Atopia: The Mind in Winter

by Darius Rejali

This work appears in Khabar Keslan Issue 4. EDGE

Images courtesy of author; recoloring by Knar Hovakimyan.

Images courtesy of author; recoloring by Knar Hovakimyan.

 

May 31, 2002
Fairbanks, Alaska

 

It’s an uncertain day, the kind where you wonder, did I stay in this city a little too long? Have I done everything that can be done in Fairbanks?

I’d come to Alaska to spend time with my former research assistant, Chad, his girlfriend, Lindsay, and his family outside of Fairbanks. We had spent some days near Johnson River, deep in the wilderness outside of Delta. Now I’m back in Fairbanks getting ready for my train journey south to hike alone in Denali for a few days, and then head down to Anchorage. 

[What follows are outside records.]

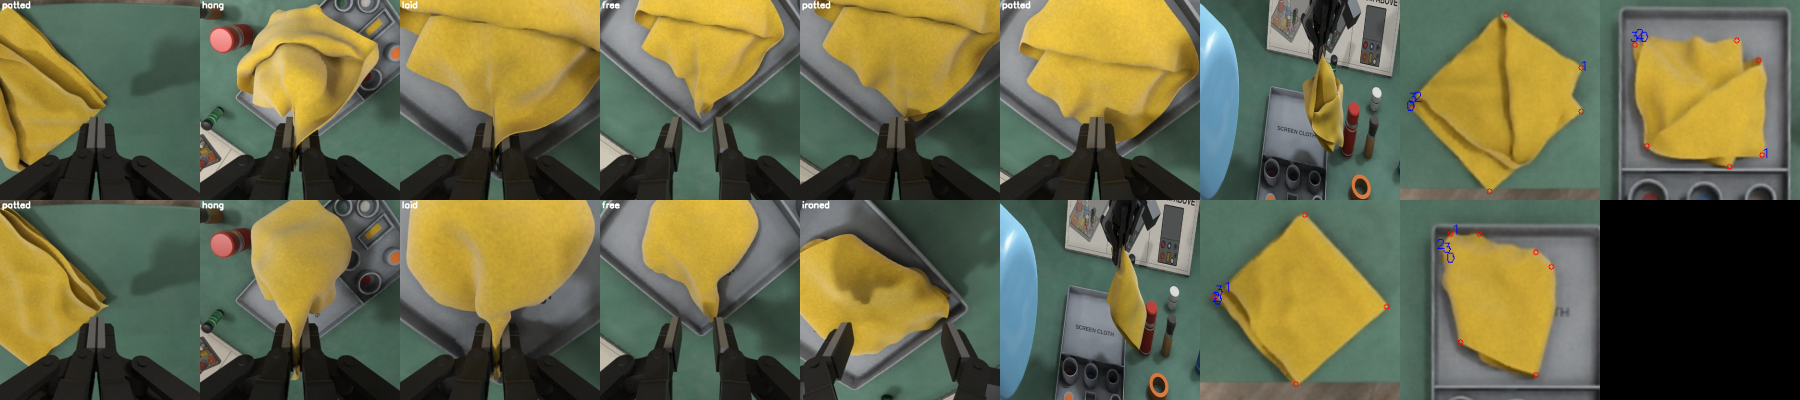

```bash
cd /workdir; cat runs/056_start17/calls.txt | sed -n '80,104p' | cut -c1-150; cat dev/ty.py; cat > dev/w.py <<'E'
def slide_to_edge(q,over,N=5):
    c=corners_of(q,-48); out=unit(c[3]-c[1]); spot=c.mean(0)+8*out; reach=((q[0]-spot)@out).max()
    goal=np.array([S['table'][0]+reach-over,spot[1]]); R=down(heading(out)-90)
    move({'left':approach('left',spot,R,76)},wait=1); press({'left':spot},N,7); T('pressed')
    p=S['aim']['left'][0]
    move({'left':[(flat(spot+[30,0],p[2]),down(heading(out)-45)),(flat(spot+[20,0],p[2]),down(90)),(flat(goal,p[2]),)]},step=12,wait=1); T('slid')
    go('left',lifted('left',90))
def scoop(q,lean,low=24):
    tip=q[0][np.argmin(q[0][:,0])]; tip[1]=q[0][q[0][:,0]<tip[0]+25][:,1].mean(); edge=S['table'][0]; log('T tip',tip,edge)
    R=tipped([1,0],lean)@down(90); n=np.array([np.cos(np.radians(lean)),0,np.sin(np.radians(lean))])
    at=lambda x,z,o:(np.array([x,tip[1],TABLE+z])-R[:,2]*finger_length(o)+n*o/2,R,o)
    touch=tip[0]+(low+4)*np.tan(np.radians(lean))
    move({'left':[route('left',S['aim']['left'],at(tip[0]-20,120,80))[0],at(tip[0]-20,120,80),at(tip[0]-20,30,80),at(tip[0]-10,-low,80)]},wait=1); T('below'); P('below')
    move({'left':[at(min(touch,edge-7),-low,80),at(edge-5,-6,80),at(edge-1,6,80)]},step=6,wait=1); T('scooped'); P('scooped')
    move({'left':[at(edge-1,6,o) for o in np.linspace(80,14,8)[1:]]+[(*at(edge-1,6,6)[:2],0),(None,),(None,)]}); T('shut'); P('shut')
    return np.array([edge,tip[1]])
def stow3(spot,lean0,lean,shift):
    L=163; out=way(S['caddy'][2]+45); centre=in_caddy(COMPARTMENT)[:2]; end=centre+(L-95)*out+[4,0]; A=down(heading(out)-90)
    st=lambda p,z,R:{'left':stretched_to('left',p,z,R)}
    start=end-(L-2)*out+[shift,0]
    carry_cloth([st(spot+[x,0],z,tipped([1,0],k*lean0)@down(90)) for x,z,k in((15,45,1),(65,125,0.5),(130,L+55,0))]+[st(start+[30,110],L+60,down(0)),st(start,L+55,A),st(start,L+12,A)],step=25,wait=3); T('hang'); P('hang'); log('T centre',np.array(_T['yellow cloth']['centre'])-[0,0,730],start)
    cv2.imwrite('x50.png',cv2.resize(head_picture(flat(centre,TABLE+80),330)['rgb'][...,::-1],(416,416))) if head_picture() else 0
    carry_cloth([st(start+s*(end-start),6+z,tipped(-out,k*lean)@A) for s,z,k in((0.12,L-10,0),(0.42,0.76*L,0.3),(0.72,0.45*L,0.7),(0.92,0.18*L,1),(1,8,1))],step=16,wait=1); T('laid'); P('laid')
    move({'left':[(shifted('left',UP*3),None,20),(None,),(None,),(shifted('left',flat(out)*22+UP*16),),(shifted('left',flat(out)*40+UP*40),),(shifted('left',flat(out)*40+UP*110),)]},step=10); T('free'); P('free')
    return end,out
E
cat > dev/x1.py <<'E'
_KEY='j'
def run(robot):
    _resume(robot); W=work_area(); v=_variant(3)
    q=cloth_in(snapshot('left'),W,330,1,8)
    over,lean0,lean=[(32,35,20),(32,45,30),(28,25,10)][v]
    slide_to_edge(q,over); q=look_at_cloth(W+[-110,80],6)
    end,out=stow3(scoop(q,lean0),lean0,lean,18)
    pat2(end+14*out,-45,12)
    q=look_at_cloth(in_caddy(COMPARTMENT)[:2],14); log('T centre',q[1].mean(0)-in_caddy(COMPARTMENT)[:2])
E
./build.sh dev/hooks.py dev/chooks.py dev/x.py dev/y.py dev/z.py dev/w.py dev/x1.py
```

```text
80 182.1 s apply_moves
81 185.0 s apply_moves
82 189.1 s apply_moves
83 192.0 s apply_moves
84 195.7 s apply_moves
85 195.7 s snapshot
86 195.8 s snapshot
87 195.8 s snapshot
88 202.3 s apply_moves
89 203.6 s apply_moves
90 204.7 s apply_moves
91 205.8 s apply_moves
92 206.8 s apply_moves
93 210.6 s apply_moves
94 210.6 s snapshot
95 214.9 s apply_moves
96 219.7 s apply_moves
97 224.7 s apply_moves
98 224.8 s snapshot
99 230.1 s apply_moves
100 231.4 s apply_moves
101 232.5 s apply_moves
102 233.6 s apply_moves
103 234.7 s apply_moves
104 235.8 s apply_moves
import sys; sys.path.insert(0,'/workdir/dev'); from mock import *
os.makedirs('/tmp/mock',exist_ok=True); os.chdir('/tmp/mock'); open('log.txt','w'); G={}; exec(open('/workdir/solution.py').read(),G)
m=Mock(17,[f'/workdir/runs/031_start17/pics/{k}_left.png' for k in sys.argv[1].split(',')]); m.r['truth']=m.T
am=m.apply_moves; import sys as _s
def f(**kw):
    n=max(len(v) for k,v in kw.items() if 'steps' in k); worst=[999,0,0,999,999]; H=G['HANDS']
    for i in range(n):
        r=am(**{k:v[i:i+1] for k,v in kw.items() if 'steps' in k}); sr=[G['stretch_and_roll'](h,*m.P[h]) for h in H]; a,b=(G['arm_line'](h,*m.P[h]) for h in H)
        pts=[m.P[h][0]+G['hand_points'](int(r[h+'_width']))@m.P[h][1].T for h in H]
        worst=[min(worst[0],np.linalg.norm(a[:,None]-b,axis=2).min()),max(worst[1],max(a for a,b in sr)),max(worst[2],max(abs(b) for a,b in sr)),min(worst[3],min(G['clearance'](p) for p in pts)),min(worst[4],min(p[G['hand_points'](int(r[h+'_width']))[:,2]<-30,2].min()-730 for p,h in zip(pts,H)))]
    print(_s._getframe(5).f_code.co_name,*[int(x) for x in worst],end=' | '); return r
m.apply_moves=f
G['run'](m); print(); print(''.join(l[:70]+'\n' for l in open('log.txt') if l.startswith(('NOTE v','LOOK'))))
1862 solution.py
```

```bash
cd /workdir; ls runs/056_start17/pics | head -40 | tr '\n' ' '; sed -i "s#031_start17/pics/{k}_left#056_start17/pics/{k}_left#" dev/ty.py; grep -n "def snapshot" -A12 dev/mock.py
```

I decide to walk to Fred Meyers and catch the bus downtown. I don’t know what to do except snap photos and mail a postcard to my barber, who wants one from Nowhere. The previous day, I had traveled down the Haul Road from the Arctic Circle. That was pretty close. 

Standing in line at the post office, a woman on the far left-hand counter is having an animated conversation with the clerk. “No, ma’am,” they say, “when you became a naturalized American citizen, you gave up your Iranian passport. You cannot renew it.” Why would this woman go to a U.S. post office for information about passports, especially renewing Iranian ones? I was intrigued. 

At any rate, the information the clerk gives is mistaken, so as she is leaving I say, “Bebakhshid.” 

She replies, “Salaam, you are Iranian?”

And I say yes.

“How come I don’t know about you? There are fourteen Iranians in Fairbanks.” 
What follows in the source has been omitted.